Уличенных в людоедстве казнили. За городскими стенами у Пуатьеских ворот было лобное место — деревянный помост с перекладиной на трех столбах, способной одновременно принять шесть человек, и плахой. Раньше были и другие интересные приспособления, но я приказал убрать их. Нам не надо бороться за повышение рейтинга шоу. У наших казней другие задачи. Людоедам отрубали голову, которую накалывали на крючья на городской стене, а туловище вверх ногами подвешивали на перекладине. К утру туловище исчезало. Охранники божились, что не знают, куда оно делось. Мол, нечистая сила утащила своих адептов: по слугам — и господин. Интересно, как называются людоеды, пожирающие людоедов? Людоедоеды? Квазилюдоеды? Антилюдоеды?

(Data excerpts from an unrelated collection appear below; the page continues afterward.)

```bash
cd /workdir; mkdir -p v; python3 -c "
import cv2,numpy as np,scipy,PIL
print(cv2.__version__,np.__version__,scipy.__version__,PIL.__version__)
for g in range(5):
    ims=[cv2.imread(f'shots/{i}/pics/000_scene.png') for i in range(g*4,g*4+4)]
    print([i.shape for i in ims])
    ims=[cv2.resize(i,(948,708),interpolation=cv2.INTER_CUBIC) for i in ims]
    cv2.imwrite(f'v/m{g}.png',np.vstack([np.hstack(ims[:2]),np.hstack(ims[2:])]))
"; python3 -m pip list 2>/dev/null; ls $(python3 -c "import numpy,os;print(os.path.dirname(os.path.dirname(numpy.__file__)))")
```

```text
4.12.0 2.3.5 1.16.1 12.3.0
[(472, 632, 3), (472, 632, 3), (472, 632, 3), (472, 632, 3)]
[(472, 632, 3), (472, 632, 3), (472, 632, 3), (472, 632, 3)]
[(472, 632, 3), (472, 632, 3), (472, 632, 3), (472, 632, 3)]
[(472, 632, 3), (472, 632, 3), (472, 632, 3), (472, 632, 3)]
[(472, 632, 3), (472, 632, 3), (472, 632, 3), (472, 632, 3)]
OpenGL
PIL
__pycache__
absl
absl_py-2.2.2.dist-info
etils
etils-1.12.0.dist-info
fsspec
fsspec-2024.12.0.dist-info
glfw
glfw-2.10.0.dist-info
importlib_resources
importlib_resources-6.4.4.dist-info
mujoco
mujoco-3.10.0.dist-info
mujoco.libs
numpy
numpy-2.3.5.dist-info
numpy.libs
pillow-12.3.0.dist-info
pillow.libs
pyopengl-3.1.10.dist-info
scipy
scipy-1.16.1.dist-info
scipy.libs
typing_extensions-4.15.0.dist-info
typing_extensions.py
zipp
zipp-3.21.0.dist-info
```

Весной, ожидая начала навигации, я занимался строительством новой бригантины. Она будет такой же, как предыдущая, только доски внешней и внутренней обшивки корпуса в полтора раза толще. Это уменьшит грузовместимость судна, зато увеличит прочность корпуса, которому, как подозреваю, не раз придется выдерживать попадания камней и ядер. Скоро пушки будут на всех кораблях. Успешные действия моего флота поспособствует этому. Заодно убрал штурвал со старой бригантины. Инженер-конструктор из меня не получился. Руль и штурвал дружить не хотели. Рулить с помощью румпеля было легче и, что важнее, надежнее.